Two chairs facing each other with microphones positioned for conversation in a neutral studio setting, representing dialogue and intentional discussion

When Your Calling Doesn’t Fit Other People’s Labels

Sometimes what you are called to do is unconventional, and other people will not have a label for it.

That absence of a label is rarely neutral. When people cannot name something in a way that fits their comfort zone, they often rename it in ways that reflect their discomfort instead. They assign motives you never claimed. They reduce your purpose to whatever narrow frame feels safest to them. They make your calling smaller because unfamiliar work often makes people uneasy.

I founded Conversations in Color on one foundational idea: conversation. Not performance. Not spectacle. Conversation.

That work began with something I had always felt naturally drawn to, sitting down and talking with Black men. What started as a podcast eventually became the Black Men Matter series of The Male Perspective, a body of work that has now spanned more than seven years of episodes, stories, and lived perspectives.

For as long as I can remember, that space has felt both comfortable and purposeful to me. It is where I have listened, questioned, and documented voices that public narratives too often flatten. It is also where I have faced some of the most pointed criticism of my life, not because the work lacked value, but because many people could only interpret the optics of it through one or two narrow boxes shaped by their own assumptions.

That kind of pressure does something to you. It can make you withdraw. It can make you question yourself. It can tempt you to squeeze into whatever version of yourself makes others more comfortable with your presence.

But I kept returning to one question: if I had done that, what would have been lost?

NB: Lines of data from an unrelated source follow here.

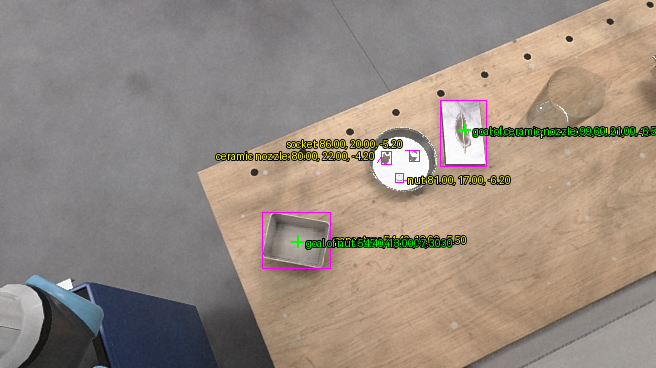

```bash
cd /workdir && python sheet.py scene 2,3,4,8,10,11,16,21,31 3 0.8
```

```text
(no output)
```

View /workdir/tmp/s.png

Would there now be a growing historical archive of Black male voices for future generations to encounter?

Would there be hundreds of documented conversations showing Black men not only through struggle, but through intellect, leadership, fatherhood, entrepreneurship, creativity, and reflection?

Would future viewers be able to see Black men in the twenty-first century, educators, business owners, activists, fathers, husbands, brothers, speaking in their own words rather than always being interpreted through someone else’s lens?

That archive exists because I did not stop when others lacked the language for what I was building.

Graphic featuring a hand holding a pen with a quote from Lana Reid about people renaming what they do not understand

Would it be easier to do work that looks more familiar to the masses? Of course. Familiarity creates fewer questions and less resistance. It would have allowed me to fit in. But ease and purpose are not always aligned.

History is consistent on that point.

Nikola Tesla was viewed as eccentric before his ideas became foundational to modern life. Jean-Michel Basquiat was overlooked for years before his work helped redefine contemporary art. Even human flight was once dismissed as impossible until someone refused to accept that impossibility as final.

Innovation rarely begins inside public comfort. Purpose rarely arrives wearing a familiar uniform.

Sometimes the most difficult part of the work is not doing it. It is remaining faithful to it while others insist on misunderstanding it.

Not everything meaningful arrives in a form people immediately know how to applaud or feel comfortable with.

Some work arrives quietly. Some work arrives differently. Some work arrives without permission.

And sometimes the only responsible thing to do is keep building according to your calling, not according to what other people choose to call you.